Polda Metro SP3 kasus sengketa tanah di Pepatan, Tangerang

id Polda Metro Jaya

Polda Metro SP3 kasus sengketa tanah di Pepatan, Tangerang

Dokumentasi tanah sengketa di wilayah Pepatan, Tangerang. ANTARA/HO-Subdit Harda Ditreskrimum Polda Metro Jaya

Jakarta (ANTARA) - Penyidik Sub Direktorat Harta dan Benda (Subdit Harda)  Ditreskrimum Polda Metro Jaya mengeluarkan surat penghentian penyidikan perkara (SP3) terkait kasus sengketa tanah di kawasan Pepatan, Tangerang, karena tidak menemukan cukup bukti.

"Bahwa benar kita telah SP3, karena berdasarkan hasil penyidikan yang kita lakukan tidak cukup bukti untuk menaikkan ke tahap selanjutnya. Demi kepastian hukum, kita lakukan SP3 terhadap penanganan kasus tersebut," kata Kasubdit Harda Ditreskrimum Polda Metro Jaya AKBP Petrus Silalahi dalam keterangan tertulis, Jumat.

Pada kesempatan terpisah, Siti Umaroh (38) tak henti-hentinya mengucapkan rasa syukur dan berterimakasih kepada pihak kepolisian yang mengeluarkan SP3 terhadap laporan dengan nomor LP/1002/II/2019/PMJ/Ditreskrimum, tentang dugaan tindak pidana memasuki pekarangan orang lain tanpa izin yg dilaporkan oleh Emanuel Bani.

Baca juga: Polisi tangkap direktur BSTV terkait penyebaran hoaks

"Alhamdulillah, kami bersyukur, saya dan keluarga besar telah mendapatkan keadilan yang seadil-adilnya. Saya terima surat SP3 hari ini," ucap Siti Umaroh ketika mengetahui bahwa penyidik Subdit Harda Ditreskrimum Polda Metro Jaya telah menghentikan laporan klaim kepemilikan tanah dan bangunan milik mereka.

Siti Umaroh menerangkan peristiwa klaim kepemilikan rumah dan tanah mereka di kawasan Pepatan, Tangerang bermula ketika mereka dilaporkan ke Polda Metro Jaya oleh Emanuel Bani yang mengklaim telah membeli rumah dan tanah yang dihuni keluarga Siti pada 2018 lalu.

Sejak itu, mereka baru menyadari bahwa sertifikat tanah mereka telah berpindah tangan, tanpa sepengetahuan ahli waris. Padahal ahli waris merasa tidak pernah melakukan transaksi atas tanah dari rumah tersebut.

Baca juga: Ganjil-genap kembali berlaku pukul 06.00-10.00 dan 16.00-20.00 WIB

"Sebenarnya pada 2015, kami sudah melaporkan kehilangan sertifikat ke Polsek Tigaraksa. Kami juga sudah memuat iklan kehilangan di media lokal Tangerang. Tapi karena tidak ada biaya kami tidak melanjutkan perkara ini. Uang habis untuk biaya pengobatan orang tua," ujar Siti.
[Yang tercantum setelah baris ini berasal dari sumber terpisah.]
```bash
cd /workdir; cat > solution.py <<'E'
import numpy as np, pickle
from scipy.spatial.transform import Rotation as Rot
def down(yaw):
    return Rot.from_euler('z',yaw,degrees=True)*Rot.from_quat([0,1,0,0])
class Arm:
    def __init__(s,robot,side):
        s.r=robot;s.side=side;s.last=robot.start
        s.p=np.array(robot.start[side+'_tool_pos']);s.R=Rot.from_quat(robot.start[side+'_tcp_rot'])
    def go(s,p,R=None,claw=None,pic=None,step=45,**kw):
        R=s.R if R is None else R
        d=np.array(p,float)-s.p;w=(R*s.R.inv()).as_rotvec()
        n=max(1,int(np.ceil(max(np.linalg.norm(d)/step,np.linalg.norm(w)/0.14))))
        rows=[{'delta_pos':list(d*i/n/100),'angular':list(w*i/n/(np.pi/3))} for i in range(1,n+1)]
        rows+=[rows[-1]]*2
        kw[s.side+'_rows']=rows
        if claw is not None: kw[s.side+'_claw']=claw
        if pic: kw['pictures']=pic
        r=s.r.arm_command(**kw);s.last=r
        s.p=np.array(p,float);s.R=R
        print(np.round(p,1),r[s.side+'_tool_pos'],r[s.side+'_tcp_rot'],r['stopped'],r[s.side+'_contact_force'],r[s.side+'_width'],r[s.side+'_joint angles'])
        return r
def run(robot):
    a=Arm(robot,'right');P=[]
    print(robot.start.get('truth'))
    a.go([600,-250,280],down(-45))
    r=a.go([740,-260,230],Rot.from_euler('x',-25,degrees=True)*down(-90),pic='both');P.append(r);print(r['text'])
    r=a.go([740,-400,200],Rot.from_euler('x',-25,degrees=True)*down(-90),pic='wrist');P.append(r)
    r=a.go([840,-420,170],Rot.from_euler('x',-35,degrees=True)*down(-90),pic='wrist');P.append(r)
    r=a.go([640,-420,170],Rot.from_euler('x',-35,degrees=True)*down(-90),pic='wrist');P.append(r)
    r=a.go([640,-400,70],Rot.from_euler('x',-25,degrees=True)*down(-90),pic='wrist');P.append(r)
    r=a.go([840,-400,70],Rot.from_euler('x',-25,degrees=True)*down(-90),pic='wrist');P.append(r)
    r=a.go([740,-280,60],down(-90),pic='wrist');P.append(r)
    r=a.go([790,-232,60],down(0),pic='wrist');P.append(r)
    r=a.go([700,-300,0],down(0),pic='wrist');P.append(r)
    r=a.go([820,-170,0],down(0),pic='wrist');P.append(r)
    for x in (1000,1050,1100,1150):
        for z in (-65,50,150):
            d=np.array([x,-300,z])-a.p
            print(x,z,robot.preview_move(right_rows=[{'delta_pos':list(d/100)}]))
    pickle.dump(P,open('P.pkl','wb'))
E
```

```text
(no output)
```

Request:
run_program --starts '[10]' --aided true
Siti juga mengungkapkan rumah dan sebidang tanah tersebut merupakan satu-satunya peninggalan ayahnya yang wafat pada 2010. Tanah itu merupakan warisan ayahnya yang mereka tempati sejak sekitar 1990.

Dengan kembalinya rumah dan tanah tersebut, Siti merasa Polisi telah bekerja secara profesional dalam menangani perkara sengketa tanah ini. Sehingga aset peninggalan almarhum ayahnya tetap menjadi milik mereka.

"Kami berterima kasih, dilayani dengan baik. Tidak ada intimidasi meskipun kami sebagai terlapor," ucap Siti.

Baca juga: Mulai besok warga DKI boleh olahraga bersepeda melintasi jalan umum

Setelah diterbitkannya SP3 oleh penyidik Polda Metro Jaya, langkah hukum selanjutnya akan diserahkan kepada kuasa hukum ahli waris.

Kisruh kepemilikan sertifikat tanah dan bangunan seluas 2.580 M2 tersebut bermula ketika Emanuel Beni melaporkan Siti Umaroh dan empat anggota keluarganya ke Polda Metro Jaya atas dugaan tindak pidana memasuki pekarangan orang lain tanpa ijin, sebagaimana tertera di pasal 167 KUHP.

Namun berdasarkan hasil penyidikan, diketahui pemilik sah lahan dan bangunan tersebut adalah orang tua Siti sehingga penyidikan kasus dihentikan.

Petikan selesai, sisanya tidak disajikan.